よりよく生きていくため
夢の役割は、記憶の整理や定着、感情の処理にあります。その情報処理の目的は、人を不安にさせるためではなく、よりよく生きていくためにあることは間違いありません。
イヤな夢だと思っていたものも、客観的に見ることができればセルフモニタリングになります。自分の体調や健康、家族、仕事のことなど、今起きていることについて、その人が今、何を不安に思っていて、今後どのような対処をしたほうがよいかということを、夢を見ることでわかる場合もあるのです。
たとえば、学生時代に疎外感を感じた体験を夢に見て、社会人になった今も繰り返し夢に見るという場合は、その人が今同じような気持ちを抱いている可能性があります。そのことに気付くことが重要なのです。夢日記をつけて、自分が不安だと思っている要素を洗い出す手掛かりにしてみるといいでしょう。

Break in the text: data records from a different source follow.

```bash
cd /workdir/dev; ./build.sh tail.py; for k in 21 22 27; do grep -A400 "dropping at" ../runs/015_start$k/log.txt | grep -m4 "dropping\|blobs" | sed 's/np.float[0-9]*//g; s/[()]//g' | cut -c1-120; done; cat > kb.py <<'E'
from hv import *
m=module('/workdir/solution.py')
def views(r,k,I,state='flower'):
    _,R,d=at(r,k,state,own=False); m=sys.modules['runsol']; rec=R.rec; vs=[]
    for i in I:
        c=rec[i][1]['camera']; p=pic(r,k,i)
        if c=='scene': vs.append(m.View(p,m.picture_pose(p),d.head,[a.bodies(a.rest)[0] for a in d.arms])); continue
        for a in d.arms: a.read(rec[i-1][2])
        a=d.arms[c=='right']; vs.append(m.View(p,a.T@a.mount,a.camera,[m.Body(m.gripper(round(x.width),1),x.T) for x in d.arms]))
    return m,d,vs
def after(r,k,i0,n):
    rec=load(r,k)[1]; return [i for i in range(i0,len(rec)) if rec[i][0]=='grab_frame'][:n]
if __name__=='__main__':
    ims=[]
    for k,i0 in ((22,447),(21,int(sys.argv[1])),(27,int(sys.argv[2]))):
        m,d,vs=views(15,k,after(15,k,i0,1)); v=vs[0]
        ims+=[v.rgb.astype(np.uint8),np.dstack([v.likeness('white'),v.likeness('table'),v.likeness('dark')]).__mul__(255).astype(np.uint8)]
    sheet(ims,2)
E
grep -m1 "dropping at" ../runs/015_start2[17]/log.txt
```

「追われる」「襲われる」「~がない(失う)」など夢がいつもイヤな終わり方をするとき、起きたあとに、その筋書きや結末を書き換えてポジティブなイメージを足していくのもいいです。これは「イメージ・リハーサル・セラピー」といって心理療法の1つです。ただし、ポジティブな内容に書き換えるといっても、どういう結末なら納得がいくかは人によって違います。自分にとってしっくりくる内容にすることが大切です。